Cioran, On ne peut vivre qu’à Paris
Quelle bonne idée !
L’idée de transformer en bande dessinée une série d’aphorismes de Cioran est si bonne – et si bien réalisée dans ce livre – qu’on aimerait voir paraître une kyrielle d’ouvrages qui formerait la suite de ce délicieux On ne peut vivre qu’à Paris.
Patrice Reytier met en scène le penseur dans les lieux de ses promenades (le plus souvent), généralement seul ou assez éloigné des rares passants, ce qui tombe sous le sens pour l’auteur de la phrase “Dans la préhistoire, on redoutait les bêtes ; dans l’histoire, nous redoutons nos semblables“ (p. 48). Cioran est portraituré d’une manière qui le rend à la fois facile à reconnaître et plus beau que sur ses photos, au point qu’on le croirait né pour se muer en héros de BD.
En outre, comme le dessinateur l’observe pertinemment dans sa brève introduction, il mérite “avec son découpage naturel et ses fins qui sont autant de couperets, d’être considéré sans conteste comme un parfait scénariste de comic strips !“ (p. 12). De fait, passant d’une vignette à l’autre, certaines de ses sentences suscitent le rire encore plus efficacement que si elles étaient lues d’une traite, par exemple : “La mort est la seule réussite…“/ “à la portée de tout un chacun“ (p. 17), réflexion illustrée par des images du mur d’enceinte et des portes du Père-Lachaise.
Dans d’autres cas, le découpage en trois fait prendre aux phrases rehaussées par des dessins un aspect de poèmes : “Quels tourments…“/ “jour après jour pour être…“ /“un peu plus que rien.“ ou “Impossible de savoir…“/ “si le visage d’un mort exprime…“/ “une victoire ou une défaite.“ (pp. 32 et 35).
A chaque page, on constate que le dessinateur a trouvé des idées ingénieuses autant qu’appropriées à l’esprit de Cioran, dont la plus étonnante à mon sens consiste à le faire “parler“ en le gardant invisible à l’intérieur d’un bus où il se dit ceci : “Prostré entre des gémissements…“/ “et des syllogismes“ (p. 57).
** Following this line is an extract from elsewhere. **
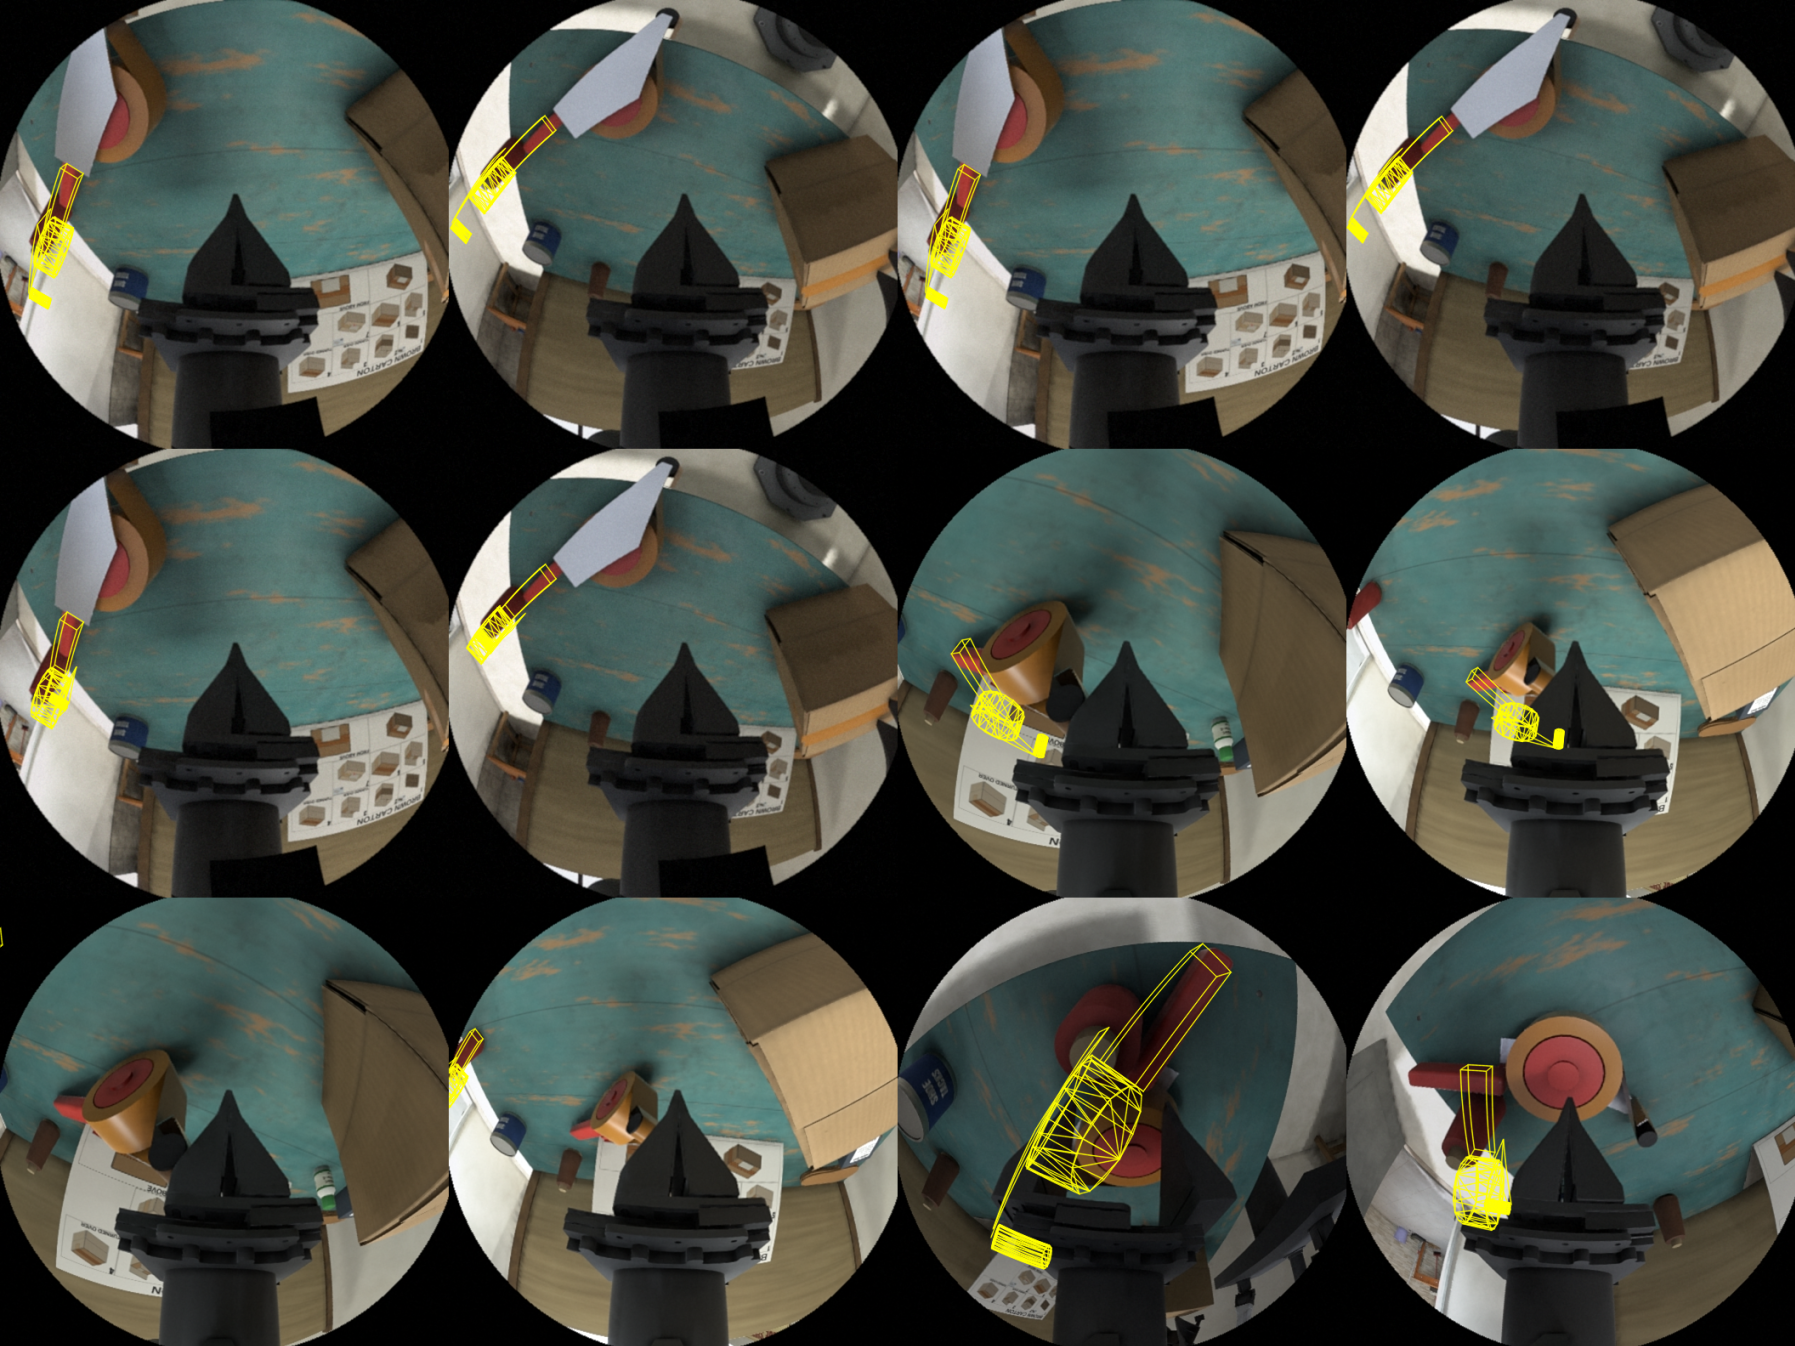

Le lecteur a l’impression qu’en l’occurrence, les “gémissements“ renvoient aux bruits de la circulation, et que ce sont ces derniers qui ont inspiré des “syllogismes“ au philosophe.
Le seul défaut qu’on puisse trouver à ce livre, c’est d’être trop mince. On aimerait que Patrice Reytier entreprenne tout de suite de muer en collection de BD les Cahiers de Cioran (éd. Gallimard), qui offrent le double avantage de contenir beaucoup de passages lapidaires, et de compter des centaines de pages.
agathe de lastyns
Cioran, On ne peut vivre qu’à Paris, dessins de Patrice Reytier, Rivages, mars 2021, 96 p. – 13,90 €.